EUROPE

European partners to recognise refugees’ qualifications

It is often the case that refugees arrive in a country with educational qualifications and work experience, but with no documents. To make the most of their potential, we need to recognise those qualifications. That requires ‘thinking out of the box’ and it requires thinking fast. If refugees cannot use the skills for which they are qualified, they will eventually lose them, along with their motivation.

Too often, refugees are unable to use their qualifications to the benefit of their host countries. This is a loss for host countries, a waste of talent and expertise, as well as for the individual refugees, who miss out on the chance of using their qualifications and developing their skills.

It is also a loss for the refugees’ home countries, which will badly need the refugees’ competencies if they are eventually able to return home or able to help rebuild their home countries even if they have established new lives abroad.

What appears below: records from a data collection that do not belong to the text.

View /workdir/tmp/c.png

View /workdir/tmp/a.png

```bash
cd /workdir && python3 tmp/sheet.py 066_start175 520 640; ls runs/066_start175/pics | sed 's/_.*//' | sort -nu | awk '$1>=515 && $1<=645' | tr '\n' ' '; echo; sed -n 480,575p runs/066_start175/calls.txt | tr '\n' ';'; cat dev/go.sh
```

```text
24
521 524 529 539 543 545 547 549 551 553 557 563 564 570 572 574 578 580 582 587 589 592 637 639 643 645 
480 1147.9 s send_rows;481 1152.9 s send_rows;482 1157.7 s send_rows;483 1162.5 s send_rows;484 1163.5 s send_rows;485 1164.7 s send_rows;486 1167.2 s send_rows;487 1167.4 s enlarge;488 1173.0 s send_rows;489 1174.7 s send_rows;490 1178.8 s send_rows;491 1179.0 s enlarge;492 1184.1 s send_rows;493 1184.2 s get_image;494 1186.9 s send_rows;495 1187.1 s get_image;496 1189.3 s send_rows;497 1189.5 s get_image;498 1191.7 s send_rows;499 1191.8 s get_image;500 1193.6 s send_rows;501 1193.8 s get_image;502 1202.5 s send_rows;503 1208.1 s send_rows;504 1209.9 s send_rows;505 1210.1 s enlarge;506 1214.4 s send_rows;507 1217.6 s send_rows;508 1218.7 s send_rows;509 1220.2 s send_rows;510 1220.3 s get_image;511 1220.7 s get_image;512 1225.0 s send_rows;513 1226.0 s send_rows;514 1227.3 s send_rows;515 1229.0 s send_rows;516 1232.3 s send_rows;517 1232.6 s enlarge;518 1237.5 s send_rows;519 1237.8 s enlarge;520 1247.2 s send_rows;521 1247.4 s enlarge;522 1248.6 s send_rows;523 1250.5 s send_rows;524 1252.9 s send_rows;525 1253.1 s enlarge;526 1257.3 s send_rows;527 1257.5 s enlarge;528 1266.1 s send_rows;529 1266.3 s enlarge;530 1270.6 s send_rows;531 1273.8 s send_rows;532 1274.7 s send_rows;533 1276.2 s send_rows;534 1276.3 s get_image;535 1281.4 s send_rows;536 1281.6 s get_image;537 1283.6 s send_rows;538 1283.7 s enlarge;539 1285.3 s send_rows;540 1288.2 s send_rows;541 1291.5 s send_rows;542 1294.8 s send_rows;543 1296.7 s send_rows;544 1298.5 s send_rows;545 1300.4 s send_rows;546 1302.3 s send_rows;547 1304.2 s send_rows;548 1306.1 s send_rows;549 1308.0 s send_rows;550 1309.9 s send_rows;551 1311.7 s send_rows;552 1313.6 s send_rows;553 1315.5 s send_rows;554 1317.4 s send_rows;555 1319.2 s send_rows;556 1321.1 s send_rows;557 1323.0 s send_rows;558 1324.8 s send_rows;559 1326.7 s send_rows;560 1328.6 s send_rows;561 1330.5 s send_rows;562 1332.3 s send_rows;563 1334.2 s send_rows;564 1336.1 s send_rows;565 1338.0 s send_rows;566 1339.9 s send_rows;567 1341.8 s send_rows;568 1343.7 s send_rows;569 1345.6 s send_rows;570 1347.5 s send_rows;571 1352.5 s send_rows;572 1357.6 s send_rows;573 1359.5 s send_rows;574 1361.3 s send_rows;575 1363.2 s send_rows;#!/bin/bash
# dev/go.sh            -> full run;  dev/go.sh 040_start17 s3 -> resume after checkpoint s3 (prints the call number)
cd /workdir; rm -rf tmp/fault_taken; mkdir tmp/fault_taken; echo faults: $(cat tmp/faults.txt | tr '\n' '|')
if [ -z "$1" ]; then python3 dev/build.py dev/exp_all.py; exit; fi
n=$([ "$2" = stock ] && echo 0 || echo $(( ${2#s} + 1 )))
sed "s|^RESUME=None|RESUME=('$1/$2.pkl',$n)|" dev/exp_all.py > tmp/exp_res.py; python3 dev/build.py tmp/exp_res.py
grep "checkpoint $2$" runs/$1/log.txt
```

This is why the Council of Europe, the Greek ministry of education and four ENICs (national information centres working on recognition issues) in Greece, Italy, Norway and the United Kingdom tested a method for assessing refugees’ qualifications, even when they cannot be adequately documented, in a European pilot project last year. The method was originally suggested by the Norwegian and UK ENICs in 2015 and tested in Norway in 2016.

Through an evaluation of whatever documentation is available, a self-evaluation that the refugee provides and a structured interview with two qualified credentials evaluators, the European Qualifications Passport for Refugees (EQPR) maps and presents information on the refugee’s education level and profile, work experience and language proficiency.

The project established the EQPR as a format for describing the qualifications in such a way that the assessment can be used for access to higher education or employment. It is designed to be of use not only in the country where the EQPR is issued but also in other countries in the European region. Several refugees assessed during the pilot have already been able to use the EQPR to access studies.

Given the success of the pilot project, a three-year project is now being launched to develop the EQPR further. The project will allow for testing in more countries and involve more partners: in addition to the former partners, the new project will involve the Italian ministry of education as well as the ENICs of Armenia, Canada, France, Germany and the Netherlands.

The UNHCR, the UN refugee agency, will also be more involved in this next stage, which will be launched in Athens on 28 March. The project has so far received financial support from the ministers of education in Greece, Italy and Norway as well as from the Council of Europe.

Online assessment and electronic storage

The new project is not only larger; it is also broader in scope. The pilot project was only able to test online assessment in a few cases towards the end of the project. Now online assessment will be a key part, as will the development of secure electronic storage of the EQPRs issued. The goal will be to enable refugees to access their own EQPR and share it on an individual basis with any higher education institution or prospective employer of their choice.

In the next phase, running from 2018 to 2020, new groups of refugees will be included. Those interviewed in the pilot phase were mainly Syrian, Iraqi or Afghan refugees claiming higher education qualifications. These groups will still be included in the new project, especially in Greece.

The refugee population in Italy, however, has a different profile. Many of the refugees currently in Italy come from Sub-Saharan Africa and many claim secondary rather than higher education qualifications. This offers an opportunity to test the EQPR in new circumstances and potentially to expand its use.

In the second and third assessment rounds of the pilot project, some of the refugees who had already been interviewed played an important role in helping other refugees. They informed others about the EQPR, helped them apply for an assessment and were able to explain what the project was all about.

There is no help better and more credible than that delivered by peers. Therefore the new project will include developing an alumni network of EQPR holders. Alumni will help new holders of the EQPR to integrate better into their new local societies by accessing further studies and the labour market.

Usable in any European country

Moreover, the involvement of more ENICs will help put the EQPR more firmly on the agenda of the ENIC and NARIC Networks, which is crucial in developing recognition policy and practice in Europe.

The European Qualifications Passport for Refugees can be of use to any European country and is explicitly mentioned in the recommendation on the recognition of qualifications held by refugees, displaced persons and persons in a refugee situation that the Lisbon Recognition Convention Committee adopted in November 2017.

Preparing for future crises

In an ideal world, there would be no need for the European Qualifications Passport for Refugees. In the real world, however, the EQPR can help refugees who are already in Europe. It can also help us prepare for future situations where we will have to help large numbers of refugees resettle in a short period of time. In addition, it may have the potential to be of use in other regions of the world.

Sjur Bergan is head of the Education Department at the Council of Europe. He has been central in the development of both the Bologna Process/European Higher Education Area and the Lisbon Recognition Convention. Stig Arne Skjerven is director of foreign education in NOKUT (Norwegian ENIC-NARIC). He is the president of the bureau of the ENIC Network – European Network of Information Centres.